That's her up above, on a Harley.

Mrs. Porter was one of six daughters (there were four brothers as well, one of whom died in childhood) born to immigrants.  All the Sisters -- that's how they were collectively referred to in the family -- were strong women.  But now only one, Evangeline, who was the baby of the family, remains.

Mary Ann Sinclair was a newspaperwoman for the Canonsburg Daily Notes , worked in Harrisburg at the creation of Social Security, and was for a time manager of the Hats and Hair Goods section of a local department store.  In 1939, she married a young lawyer named William Christian Porter.  During World War II, when he was in the Navy, they took an apartment in New York City, his home port, and she worked in retail again for the May Company.

When her husband died in 1988, Mrs. Porter expected to follow soon after.  But she did not.  Her friends grew old and died, so she made a new set of friends among the next generation.  Then her younger friends grew old and died.  "She's going to have a few firm words to say to God when her time finally comes," we used to joke in the family.

She was a devout Christian who was deeply involved in First Baptist Church of Washington,  a master quilter, and a woman with a lively sense of fun.  She was widely beloved.  Mrs.
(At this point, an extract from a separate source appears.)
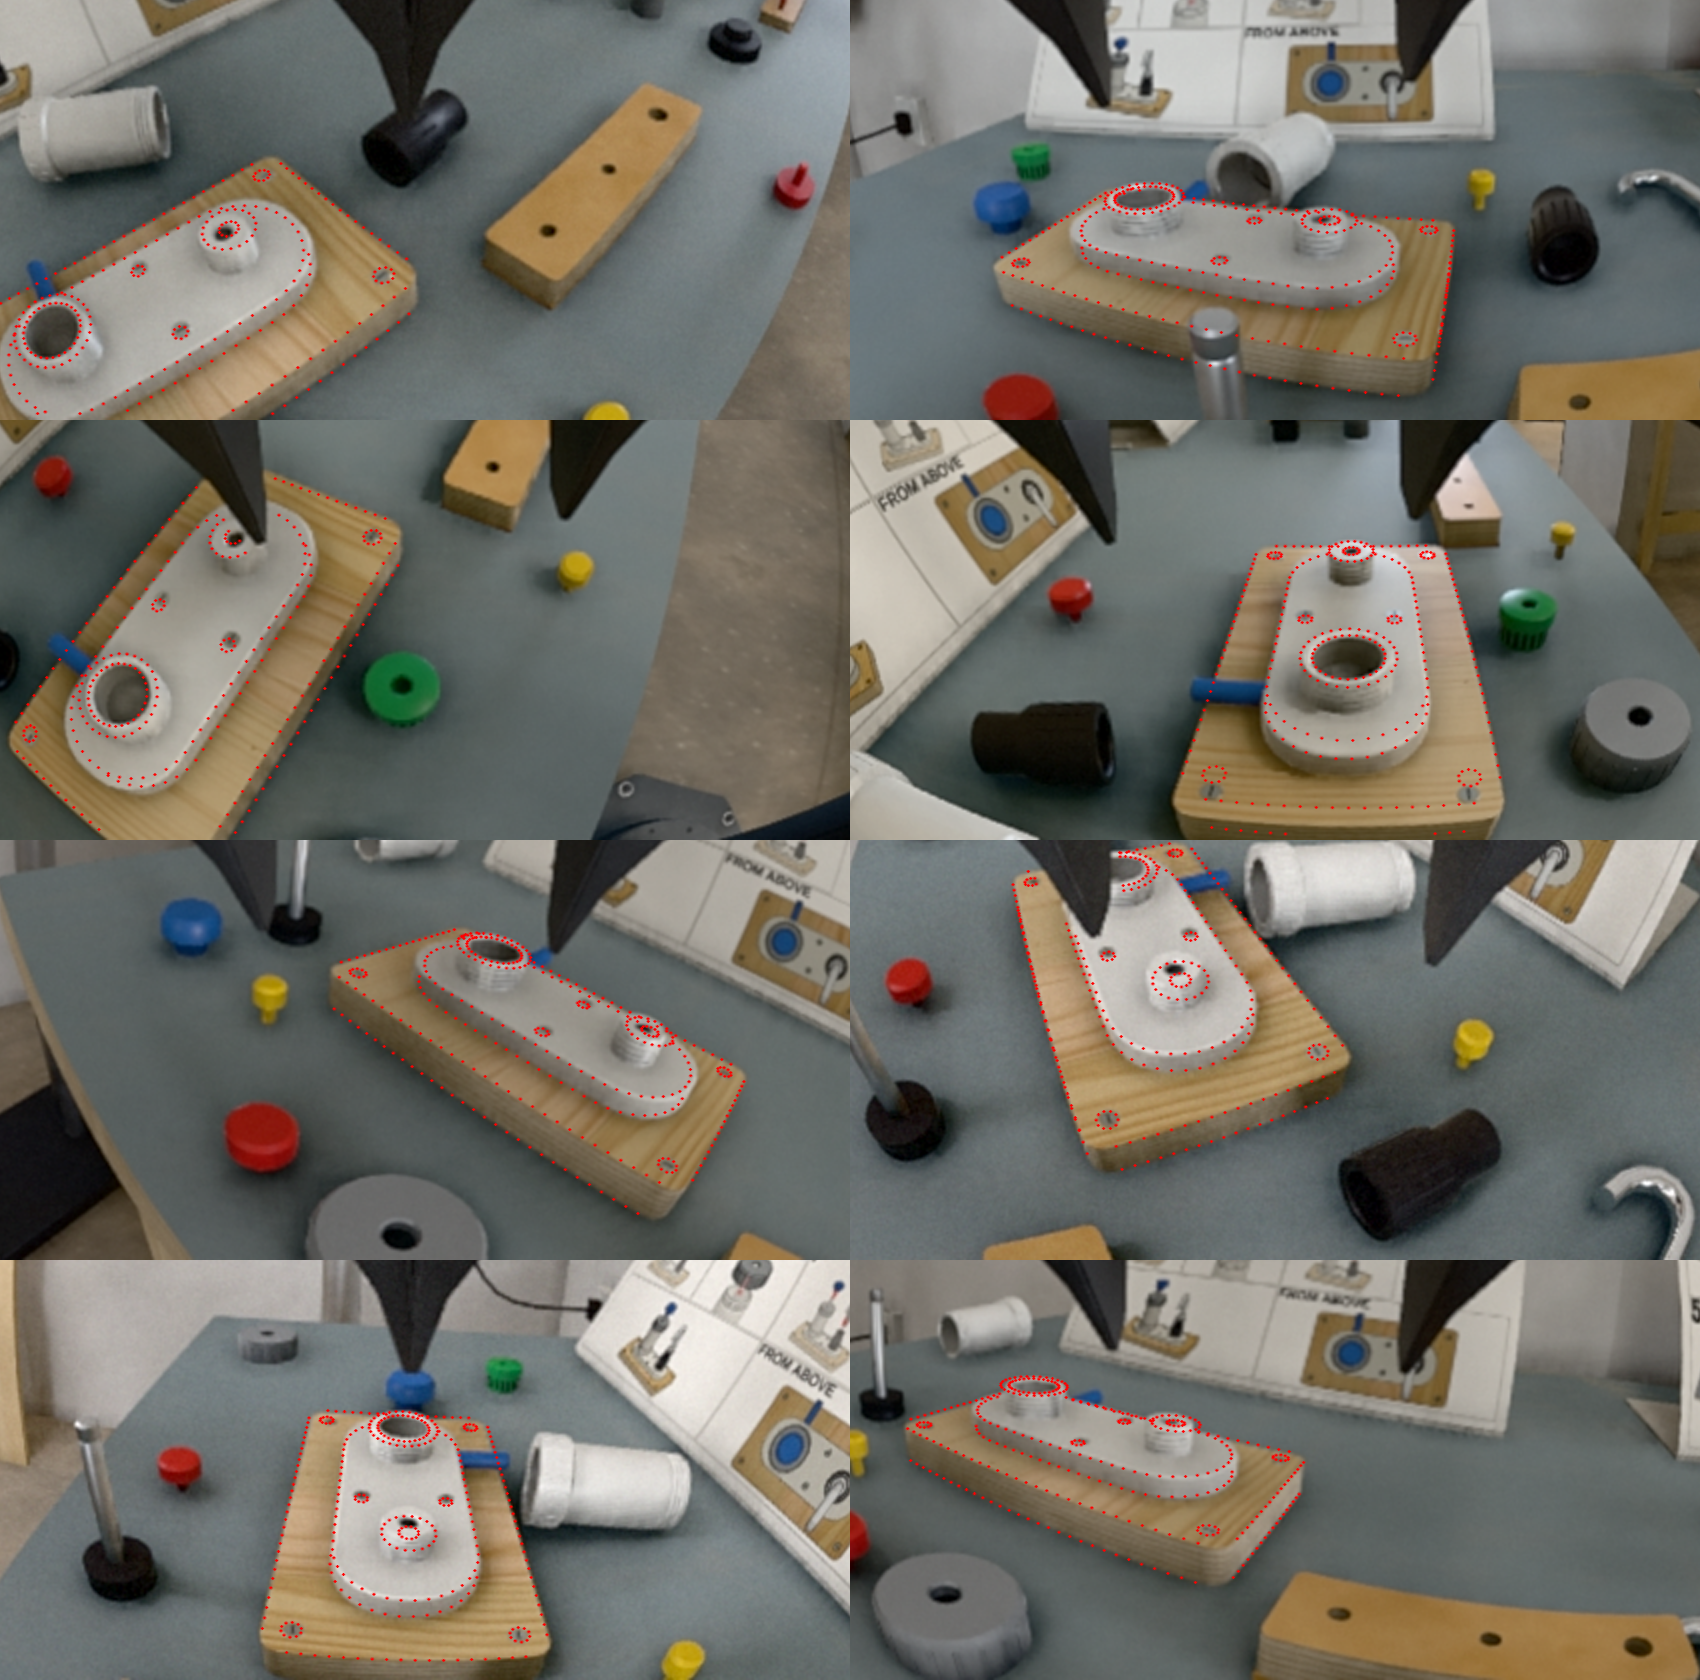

Porter lived by herself, without assistance, up until age 98, and the house was always impeccably neat and clean.  She was alert and aware up until the very end.  And her end was swift.

May God bless her and keep her.  I don't envy Him the conversation she's having with Him now.


Above:  Mrs. Porter wouldn't want anybody mislead.  That wasn't her Harley, it belonged to the church sexton, who can be seen behind her.  But when he gave her the opportunity to get her picture taken on his chopper, she jumped at the chance.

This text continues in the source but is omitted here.